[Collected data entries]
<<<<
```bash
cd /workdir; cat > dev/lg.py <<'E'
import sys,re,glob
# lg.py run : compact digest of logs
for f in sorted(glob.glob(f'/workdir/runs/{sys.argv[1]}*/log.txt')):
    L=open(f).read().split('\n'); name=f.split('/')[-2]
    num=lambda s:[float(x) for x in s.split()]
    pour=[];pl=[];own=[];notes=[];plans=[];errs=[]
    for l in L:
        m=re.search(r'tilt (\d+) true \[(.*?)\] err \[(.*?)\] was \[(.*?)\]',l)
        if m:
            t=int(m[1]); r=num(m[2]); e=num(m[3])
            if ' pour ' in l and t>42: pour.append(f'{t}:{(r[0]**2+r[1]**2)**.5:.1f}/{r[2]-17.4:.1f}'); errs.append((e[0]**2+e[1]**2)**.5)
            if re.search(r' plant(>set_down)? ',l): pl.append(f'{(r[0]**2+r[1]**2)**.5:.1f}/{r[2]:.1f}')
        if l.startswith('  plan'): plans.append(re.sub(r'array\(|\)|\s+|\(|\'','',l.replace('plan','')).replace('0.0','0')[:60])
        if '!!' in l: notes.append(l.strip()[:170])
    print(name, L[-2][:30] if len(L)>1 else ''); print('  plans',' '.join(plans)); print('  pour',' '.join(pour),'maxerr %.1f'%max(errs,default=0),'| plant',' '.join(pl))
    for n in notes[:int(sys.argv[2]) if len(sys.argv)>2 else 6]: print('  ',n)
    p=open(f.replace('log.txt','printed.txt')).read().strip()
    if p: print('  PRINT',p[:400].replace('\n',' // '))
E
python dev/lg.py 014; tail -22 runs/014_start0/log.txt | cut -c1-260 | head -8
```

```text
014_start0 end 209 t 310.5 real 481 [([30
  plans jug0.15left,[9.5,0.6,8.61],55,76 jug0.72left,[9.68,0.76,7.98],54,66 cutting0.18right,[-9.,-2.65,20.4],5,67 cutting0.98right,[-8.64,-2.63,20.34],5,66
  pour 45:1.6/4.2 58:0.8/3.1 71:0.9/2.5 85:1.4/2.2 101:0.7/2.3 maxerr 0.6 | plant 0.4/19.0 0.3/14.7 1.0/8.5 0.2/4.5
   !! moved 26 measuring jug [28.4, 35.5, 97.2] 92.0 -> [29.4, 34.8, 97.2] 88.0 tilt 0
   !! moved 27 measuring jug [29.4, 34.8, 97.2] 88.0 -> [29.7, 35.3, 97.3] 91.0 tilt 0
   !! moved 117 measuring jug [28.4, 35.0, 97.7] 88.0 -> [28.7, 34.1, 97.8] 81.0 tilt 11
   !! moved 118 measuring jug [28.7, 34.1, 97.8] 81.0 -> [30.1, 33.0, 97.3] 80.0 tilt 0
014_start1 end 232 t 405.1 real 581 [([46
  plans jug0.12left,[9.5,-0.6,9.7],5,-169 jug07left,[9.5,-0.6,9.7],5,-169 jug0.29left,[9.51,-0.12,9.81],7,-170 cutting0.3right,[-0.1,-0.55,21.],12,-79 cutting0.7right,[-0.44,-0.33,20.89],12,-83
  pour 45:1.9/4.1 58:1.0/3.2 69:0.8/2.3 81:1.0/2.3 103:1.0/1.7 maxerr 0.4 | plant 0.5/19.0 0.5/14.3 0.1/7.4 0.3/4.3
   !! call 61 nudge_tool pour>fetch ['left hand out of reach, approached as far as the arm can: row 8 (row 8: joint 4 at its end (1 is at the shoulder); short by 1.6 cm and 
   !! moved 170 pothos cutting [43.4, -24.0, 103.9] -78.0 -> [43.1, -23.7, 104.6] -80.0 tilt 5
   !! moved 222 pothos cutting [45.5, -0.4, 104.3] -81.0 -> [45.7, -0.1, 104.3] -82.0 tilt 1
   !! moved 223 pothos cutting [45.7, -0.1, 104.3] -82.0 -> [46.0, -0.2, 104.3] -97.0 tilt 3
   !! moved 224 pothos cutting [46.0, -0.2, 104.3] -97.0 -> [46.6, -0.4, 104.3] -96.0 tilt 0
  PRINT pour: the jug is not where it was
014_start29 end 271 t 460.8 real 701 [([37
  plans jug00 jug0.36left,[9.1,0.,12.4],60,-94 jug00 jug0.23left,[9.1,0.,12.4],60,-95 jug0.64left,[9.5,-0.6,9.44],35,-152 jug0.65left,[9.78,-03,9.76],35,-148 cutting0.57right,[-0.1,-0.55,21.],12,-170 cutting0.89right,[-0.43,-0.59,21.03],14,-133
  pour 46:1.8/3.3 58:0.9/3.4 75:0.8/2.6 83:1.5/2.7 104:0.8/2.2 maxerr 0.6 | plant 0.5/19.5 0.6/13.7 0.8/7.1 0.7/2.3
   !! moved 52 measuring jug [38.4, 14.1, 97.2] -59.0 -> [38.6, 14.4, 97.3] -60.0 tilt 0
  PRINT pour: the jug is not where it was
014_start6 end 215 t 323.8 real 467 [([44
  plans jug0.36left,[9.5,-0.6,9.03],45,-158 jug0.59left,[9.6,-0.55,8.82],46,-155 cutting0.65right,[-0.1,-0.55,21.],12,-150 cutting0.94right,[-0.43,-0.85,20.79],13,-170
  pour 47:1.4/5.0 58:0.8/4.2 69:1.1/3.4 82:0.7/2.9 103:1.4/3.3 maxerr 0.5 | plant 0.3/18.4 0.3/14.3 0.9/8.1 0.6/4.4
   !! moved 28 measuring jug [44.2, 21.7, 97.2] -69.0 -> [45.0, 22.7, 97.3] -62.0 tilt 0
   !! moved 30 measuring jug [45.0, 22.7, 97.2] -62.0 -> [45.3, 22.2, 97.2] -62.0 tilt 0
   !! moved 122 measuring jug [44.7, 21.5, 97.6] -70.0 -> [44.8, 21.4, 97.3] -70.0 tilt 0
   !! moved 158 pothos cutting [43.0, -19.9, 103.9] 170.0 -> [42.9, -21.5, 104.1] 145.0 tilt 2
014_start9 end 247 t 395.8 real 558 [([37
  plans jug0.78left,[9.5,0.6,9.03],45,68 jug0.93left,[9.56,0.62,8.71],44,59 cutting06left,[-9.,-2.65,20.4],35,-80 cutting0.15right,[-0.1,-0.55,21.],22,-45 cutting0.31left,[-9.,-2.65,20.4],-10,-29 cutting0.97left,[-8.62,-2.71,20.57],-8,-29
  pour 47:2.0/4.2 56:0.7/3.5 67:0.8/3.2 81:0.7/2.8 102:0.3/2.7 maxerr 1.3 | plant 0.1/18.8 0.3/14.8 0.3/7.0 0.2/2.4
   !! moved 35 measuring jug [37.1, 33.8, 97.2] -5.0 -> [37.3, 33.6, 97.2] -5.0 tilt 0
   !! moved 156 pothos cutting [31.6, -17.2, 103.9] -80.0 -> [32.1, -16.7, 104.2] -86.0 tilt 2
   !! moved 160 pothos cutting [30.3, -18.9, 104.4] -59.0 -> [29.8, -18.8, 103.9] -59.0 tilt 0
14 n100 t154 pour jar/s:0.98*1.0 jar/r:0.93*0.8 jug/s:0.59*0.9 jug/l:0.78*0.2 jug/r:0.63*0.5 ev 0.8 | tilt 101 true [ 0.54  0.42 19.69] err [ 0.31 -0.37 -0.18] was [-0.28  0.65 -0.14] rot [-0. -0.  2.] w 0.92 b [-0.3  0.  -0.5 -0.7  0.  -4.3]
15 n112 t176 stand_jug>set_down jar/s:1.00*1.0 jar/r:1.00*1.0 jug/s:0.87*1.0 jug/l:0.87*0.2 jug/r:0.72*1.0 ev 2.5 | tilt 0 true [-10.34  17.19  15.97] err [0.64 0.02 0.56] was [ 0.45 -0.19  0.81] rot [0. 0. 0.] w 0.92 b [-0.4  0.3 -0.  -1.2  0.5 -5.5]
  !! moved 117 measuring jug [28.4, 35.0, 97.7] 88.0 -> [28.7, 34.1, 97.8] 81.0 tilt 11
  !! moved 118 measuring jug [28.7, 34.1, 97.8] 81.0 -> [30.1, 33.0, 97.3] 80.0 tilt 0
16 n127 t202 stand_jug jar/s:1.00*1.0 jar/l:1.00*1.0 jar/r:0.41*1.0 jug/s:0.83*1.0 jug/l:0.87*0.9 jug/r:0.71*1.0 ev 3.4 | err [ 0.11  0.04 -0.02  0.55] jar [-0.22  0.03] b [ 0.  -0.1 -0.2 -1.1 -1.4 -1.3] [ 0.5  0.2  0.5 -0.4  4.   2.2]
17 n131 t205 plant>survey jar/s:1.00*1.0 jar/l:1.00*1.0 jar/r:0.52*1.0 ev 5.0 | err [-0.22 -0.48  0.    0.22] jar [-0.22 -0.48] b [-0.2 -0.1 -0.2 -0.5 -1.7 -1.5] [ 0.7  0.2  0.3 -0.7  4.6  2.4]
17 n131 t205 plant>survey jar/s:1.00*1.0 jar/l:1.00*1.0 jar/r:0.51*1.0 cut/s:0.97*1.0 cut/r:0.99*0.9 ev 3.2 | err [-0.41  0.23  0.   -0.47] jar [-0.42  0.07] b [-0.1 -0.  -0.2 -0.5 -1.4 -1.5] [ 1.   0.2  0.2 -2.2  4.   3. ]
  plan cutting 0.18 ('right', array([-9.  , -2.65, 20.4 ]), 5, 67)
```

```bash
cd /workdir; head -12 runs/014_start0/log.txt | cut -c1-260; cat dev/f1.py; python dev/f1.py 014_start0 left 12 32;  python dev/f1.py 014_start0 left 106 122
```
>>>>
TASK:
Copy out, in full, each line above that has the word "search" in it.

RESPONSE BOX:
        m=re.search(r'tilt (\d+) true \[(.*?)\] err \[(.*?)\] was \[(.*?)\]',l)
            if re.search(r' plant(>set_down)? ',l): pl.append(f'{(r[0]**2+r[1]**2)**.5:.1f}/{r[2]:.1f}')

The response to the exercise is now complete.